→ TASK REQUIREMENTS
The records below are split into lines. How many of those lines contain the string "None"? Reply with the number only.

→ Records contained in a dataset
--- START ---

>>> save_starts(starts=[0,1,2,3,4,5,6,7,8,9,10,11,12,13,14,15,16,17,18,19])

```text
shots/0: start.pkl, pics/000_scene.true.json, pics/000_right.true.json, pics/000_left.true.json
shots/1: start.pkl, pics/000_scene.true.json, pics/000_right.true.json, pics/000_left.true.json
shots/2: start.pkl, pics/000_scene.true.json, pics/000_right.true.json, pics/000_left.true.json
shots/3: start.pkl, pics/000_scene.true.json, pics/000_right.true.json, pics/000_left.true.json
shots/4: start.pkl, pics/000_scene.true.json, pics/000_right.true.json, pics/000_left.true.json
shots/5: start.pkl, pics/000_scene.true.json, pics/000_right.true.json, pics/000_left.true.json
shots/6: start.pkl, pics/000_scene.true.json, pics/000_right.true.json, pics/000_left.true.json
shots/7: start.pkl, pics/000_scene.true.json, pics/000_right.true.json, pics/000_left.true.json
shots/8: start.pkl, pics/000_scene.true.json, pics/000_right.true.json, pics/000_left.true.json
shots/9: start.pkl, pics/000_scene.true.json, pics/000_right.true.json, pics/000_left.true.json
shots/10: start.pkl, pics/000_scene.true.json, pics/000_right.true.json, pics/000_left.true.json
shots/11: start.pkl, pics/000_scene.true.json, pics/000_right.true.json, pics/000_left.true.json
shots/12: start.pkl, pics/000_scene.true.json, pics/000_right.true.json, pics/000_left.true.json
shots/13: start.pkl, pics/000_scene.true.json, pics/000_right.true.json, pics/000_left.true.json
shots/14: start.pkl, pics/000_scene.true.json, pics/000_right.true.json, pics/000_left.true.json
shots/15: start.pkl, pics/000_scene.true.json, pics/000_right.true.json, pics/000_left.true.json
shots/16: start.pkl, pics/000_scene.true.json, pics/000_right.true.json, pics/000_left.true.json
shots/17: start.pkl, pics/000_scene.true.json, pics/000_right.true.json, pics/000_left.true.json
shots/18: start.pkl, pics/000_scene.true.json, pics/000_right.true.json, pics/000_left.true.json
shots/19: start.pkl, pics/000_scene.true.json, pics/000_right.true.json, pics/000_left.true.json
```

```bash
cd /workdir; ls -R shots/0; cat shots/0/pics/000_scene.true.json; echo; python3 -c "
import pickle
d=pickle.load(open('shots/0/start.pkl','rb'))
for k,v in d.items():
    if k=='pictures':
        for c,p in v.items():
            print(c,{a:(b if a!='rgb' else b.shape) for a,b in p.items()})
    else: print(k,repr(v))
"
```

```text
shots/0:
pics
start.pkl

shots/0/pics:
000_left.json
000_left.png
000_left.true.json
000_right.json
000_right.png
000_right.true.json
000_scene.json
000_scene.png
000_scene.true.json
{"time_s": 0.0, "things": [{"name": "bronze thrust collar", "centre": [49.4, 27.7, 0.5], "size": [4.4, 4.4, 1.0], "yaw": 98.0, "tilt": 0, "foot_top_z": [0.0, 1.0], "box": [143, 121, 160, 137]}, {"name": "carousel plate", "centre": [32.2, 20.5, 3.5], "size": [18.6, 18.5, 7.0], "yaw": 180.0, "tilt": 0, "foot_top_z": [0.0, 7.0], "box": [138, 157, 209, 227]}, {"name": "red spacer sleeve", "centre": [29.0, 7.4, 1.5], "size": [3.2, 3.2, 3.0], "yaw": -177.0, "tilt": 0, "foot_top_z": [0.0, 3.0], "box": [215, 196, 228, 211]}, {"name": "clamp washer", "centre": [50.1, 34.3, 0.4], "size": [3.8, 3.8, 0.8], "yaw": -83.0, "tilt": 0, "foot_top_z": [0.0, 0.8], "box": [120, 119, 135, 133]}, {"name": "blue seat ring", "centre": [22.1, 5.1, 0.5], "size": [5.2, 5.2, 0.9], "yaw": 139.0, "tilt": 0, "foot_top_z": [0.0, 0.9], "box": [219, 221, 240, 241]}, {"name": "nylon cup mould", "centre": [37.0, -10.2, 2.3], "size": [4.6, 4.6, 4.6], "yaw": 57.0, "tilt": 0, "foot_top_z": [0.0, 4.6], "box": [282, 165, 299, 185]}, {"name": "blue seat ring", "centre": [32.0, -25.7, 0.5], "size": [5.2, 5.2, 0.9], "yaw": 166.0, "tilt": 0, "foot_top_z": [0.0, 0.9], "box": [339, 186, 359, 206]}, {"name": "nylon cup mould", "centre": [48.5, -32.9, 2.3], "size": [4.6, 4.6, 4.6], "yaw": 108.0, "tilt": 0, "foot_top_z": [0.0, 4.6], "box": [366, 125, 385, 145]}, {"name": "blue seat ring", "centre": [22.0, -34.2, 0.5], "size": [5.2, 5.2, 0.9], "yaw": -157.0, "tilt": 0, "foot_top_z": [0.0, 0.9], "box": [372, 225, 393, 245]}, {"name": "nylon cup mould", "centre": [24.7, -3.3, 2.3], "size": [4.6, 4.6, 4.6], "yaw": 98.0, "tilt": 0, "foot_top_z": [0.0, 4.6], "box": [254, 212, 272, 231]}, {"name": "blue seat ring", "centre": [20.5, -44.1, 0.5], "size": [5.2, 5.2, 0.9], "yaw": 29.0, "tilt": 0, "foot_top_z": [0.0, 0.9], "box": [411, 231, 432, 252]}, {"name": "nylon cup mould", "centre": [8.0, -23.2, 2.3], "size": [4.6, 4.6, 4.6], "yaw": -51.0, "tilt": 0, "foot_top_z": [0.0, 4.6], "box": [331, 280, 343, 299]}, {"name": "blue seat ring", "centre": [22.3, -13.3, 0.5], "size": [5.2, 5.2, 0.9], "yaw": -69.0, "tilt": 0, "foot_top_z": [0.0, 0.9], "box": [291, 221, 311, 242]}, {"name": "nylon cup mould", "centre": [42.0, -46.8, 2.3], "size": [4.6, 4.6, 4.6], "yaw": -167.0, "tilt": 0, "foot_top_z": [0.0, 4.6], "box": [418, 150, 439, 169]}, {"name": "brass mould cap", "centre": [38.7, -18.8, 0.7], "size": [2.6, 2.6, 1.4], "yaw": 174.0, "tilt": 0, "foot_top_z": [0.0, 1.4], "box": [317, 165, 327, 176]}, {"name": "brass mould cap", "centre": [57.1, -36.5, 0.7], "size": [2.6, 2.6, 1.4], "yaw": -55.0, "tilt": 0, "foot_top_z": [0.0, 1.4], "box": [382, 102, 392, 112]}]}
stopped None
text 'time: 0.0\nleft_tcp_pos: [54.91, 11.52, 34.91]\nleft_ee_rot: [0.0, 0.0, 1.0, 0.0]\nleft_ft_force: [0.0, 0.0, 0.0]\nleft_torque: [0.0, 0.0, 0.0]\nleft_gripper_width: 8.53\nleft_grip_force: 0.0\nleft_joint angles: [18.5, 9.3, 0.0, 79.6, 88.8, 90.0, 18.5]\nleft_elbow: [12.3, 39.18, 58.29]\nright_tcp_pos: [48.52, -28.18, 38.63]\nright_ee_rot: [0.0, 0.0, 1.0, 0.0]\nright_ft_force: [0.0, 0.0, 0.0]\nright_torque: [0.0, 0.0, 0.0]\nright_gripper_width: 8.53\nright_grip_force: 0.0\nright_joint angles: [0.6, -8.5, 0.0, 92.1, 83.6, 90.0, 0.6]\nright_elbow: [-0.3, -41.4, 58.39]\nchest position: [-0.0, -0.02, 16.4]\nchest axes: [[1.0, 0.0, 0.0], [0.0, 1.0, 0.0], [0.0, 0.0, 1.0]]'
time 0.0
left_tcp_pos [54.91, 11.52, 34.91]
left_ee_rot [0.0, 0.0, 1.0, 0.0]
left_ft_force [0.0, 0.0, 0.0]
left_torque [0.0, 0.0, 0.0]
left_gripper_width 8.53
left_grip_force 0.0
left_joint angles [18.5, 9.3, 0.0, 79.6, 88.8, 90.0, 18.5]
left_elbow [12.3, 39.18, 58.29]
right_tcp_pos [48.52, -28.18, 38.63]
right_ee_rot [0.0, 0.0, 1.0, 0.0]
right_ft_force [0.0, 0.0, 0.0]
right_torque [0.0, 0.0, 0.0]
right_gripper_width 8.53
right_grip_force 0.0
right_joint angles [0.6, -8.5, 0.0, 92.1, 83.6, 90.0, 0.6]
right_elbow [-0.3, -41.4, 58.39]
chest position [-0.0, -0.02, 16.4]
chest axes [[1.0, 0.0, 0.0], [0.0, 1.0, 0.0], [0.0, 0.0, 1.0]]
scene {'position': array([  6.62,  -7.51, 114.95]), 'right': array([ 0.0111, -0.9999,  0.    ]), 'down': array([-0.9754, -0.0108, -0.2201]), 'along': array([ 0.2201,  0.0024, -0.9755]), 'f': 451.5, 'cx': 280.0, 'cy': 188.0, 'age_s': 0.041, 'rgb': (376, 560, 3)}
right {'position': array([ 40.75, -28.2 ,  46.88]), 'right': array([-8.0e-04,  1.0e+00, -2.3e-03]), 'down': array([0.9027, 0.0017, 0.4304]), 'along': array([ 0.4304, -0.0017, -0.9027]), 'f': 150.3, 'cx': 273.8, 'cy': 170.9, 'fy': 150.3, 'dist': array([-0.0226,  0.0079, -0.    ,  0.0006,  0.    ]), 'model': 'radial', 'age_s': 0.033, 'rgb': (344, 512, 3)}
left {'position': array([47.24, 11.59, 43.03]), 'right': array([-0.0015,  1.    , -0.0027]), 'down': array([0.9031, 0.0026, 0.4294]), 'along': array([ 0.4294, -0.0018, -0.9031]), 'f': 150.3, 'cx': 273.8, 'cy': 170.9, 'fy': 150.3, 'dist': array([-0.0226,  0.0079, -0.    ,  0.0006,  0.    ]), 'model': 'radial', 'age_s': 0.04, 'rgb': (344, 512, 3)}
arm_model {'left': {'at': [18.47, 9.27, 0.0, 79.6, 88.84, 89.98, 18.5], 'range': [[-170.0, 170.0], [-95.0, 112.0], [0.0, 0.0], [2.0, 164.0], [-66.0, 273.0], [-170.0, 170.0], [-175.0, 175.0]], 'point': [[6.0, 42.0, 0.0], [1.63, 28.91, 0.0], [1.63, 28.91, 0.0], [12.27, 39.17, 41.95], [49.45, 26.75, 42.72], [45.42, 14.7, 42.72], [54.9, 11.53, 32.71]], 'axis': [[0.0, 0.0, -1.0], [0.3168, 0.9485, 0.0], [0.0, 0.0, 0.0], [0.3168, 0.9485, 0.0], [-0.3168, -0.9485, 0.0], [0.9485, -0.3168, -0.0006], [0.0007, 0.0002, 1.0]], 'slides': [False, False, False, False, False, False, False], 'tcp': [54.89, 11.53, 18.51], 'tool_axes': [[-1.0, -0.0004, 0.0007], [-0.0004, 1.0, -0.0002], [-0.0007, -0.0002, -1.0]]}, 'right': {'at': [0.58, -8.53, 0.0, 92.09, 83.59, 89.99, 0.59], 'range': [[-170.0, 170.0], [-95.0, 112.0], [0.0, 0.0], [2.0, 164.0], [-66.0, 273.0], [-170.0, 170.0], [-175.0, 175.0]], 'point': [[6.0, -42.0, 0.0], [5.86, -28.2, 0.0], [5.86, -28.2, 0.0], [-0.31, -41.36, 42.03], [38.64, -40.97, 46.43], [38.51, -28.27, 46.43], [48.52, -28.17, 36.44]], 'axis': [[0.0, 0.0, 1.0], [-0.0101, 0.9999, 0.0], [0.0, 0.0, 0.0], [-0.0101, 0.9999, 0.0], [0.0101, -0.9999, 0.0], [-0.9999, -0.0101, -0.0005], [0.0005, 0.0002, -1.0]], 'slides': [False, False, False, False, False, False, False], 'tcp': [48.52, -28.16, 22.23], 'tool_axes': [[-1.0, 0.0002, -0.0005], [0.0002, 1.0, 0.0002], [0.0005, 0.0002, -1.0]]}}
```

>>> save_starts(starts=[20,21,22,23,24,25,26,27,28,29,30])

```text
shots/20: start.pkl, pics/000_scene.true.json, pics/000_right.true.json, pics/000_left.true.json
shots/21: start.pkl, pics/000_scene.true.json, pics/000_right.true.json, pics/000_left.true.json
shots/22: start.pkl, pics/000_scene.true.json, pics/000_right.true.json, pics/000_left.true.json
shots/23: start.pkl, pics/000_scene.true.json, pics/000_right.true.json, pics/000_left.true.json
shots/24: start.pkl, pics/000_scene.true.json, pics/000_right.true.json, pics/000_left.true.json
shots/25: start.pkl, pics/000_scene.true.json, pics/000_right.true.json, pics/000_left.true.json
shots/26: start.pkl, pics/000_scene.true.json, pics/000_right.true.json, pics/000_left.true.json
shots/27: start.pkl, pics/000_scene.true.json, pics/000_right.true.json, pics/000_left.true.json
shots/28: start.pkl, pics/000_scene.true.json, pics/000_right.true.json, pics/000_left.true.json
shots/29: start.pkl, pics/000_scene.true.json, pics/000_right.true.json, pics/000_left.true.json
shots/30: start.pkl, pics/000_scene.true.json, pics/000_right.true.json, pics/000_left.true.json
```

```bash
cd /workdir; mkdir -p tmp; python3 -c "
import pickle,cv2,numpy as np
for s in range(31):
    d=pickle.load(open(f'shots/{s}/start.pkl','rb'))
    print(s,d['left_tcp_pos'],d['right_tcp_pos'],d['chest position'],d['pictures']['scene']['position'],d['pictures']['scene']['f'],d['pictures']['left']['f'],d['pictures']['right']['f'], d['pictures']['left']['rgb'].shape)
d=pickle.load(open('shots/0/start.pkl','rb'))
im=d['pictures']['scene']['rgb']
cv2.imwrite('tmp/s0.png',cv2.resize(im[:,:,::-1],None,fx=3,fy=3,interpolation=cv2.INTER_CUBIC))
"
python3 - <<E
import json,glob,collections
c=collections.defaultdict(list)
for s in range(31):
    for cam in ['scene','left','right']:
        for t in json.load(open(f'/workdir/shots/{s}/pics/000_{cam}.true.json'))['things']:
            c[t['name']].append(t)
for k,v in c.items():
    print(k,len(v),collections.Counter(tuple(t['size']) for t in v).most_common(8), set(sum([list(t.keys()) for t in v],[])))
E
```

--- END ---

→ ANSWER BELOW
2